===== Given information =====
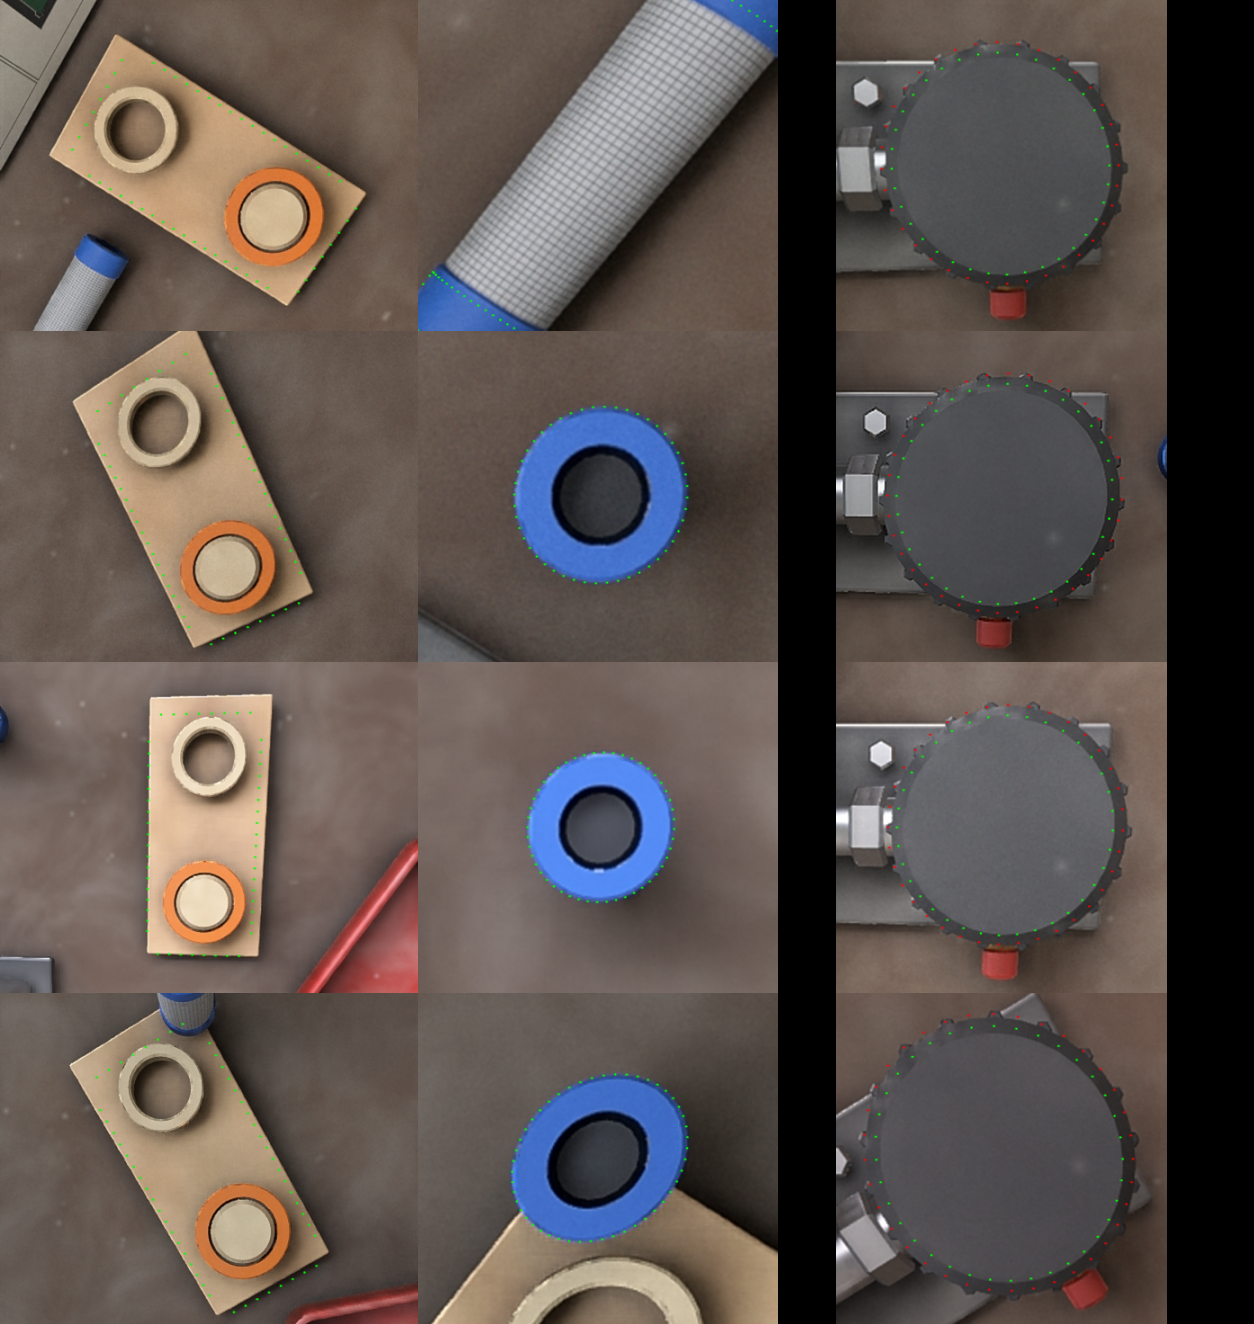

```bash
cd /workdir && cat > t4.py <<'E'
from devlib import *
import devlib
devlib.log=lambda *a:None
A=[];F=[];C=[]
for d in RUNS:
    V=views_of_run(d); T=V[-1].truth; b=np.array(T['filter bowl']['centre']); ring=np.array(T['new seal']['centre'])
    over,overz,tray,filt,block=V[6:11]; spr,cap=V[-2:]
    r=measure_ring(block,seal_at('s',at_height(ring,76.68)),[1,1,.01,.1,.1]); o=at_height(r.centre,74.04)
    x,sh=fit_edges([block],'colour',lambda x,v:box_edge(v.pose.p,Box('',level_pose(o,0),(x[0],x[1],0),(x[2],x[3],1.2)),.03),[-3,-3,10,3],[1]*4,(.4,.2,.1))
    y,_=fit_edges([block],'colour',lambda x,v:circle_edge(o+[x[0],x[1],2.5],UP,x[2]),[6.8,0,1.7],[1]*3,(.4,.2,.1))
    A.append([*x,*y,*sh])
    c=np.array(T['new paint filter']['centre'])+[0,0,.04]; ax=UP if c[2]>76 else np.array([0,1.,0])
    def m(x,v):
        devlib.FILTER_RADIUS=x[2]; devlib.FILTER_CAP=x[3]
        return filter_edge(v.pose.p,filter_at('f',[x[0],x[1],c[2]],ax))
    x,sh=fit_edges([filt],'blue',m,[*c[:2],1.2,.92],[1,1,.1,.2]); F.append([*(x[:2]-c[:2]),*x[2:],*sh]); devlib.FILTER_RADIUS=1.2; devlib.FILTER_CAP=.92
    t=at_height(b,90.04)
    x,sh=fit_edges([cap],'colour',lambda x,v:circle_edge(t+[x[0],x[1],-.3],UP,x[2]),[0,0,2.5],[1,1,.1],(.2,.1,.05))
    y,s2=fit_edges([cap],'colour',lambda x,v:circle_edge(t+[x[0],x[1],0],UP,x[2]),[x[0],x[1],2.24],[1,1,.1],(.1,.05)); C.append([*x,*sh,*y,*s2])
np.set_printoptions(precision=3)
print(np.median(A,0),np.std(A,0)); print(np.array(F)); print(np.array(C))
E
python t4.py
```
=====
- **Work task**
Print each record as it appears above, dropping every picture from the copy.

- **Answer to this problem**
```bash
cd /workdir && cat > t4.py <<'E'
from devlib import *
import devlib
devlib.log=lambda *a:None
A=[];F=[];C=[]
for d in RUNS:
    V=views_of_run(d); T=V[-1].truth; b=np.array(T['filter bowl']['centre']); ring=np.array(T['new seal']['centre'])
    over,overz,tray,filt,block=V[6:11]; spr,cap=V[-2:]
    r=measure_ring(block,seal_at('s',at_height(ring,76.68)),[1,1,.01,.1,.1]); o=at_height(r.centre,74.04)
    x,sh=fit_edges([block],'colour',lambda x,v:box_edge(v.pose.p,Box('',level_pose(o,0),(x[0],x[1],0),(x[2],x[3],1.2)),.03),[-3,-3,10,3],[1]*4,(.4,.2,.1))
    y,_=fit_edges([block],'colour',lambda x,v:circle_edge(o+[x[0],x[1],2.5],UP,x[2]),[6.8,0,1.7],[1]*3,(.4,.2,.1))
    A.append([*x,*y,*sh])
    c=np.array(T['new paint filter']['centre'])+[0,0,.04]; ax=UP if c[2]>76 else np.array([0,1.,0])
    def m(x,v):
        devlib.FILTER_RADIUS=x[2]; devlib.FILTER_CAP=x[3]
        return filter_edge(v.pose.p,filter_at('f',[x[0],x[1],c[2]],ax))
    x,sh=fit_edges([filt],'blue',m,[*c[:2],1.2,.92],[1,1,.1,.2]); F.append([*(x[:2]-c[:2]),*x[2:],*sh]); devlib.FILTER_RADIUS=1.2; devlib.FILTER_CAP=.92
    t=at_height(b,90.04)
    x,sh=fit_edges([cap],'colour',lambda x,v:circle_edge(t+[x[0],x[1],-.3],UP,x[2]),[0,0,2.5],[1,1,.1],(.2,.1,.05))
    y,s2=fit_edges([cap],'colour',lambda x,v:circle_edge(t+[x[0],x[1],0],UP,x[2]),[x[0],x[1],2.24],[1,1,.1],(.1,.05)); C.append([*x,*sh,*y,*s2])
np.set_printoptions(precision=3)
print(np.median(A,0),np.std(A,0)); print(np.array(F)); print(np.array(C))
E
python t4.py
```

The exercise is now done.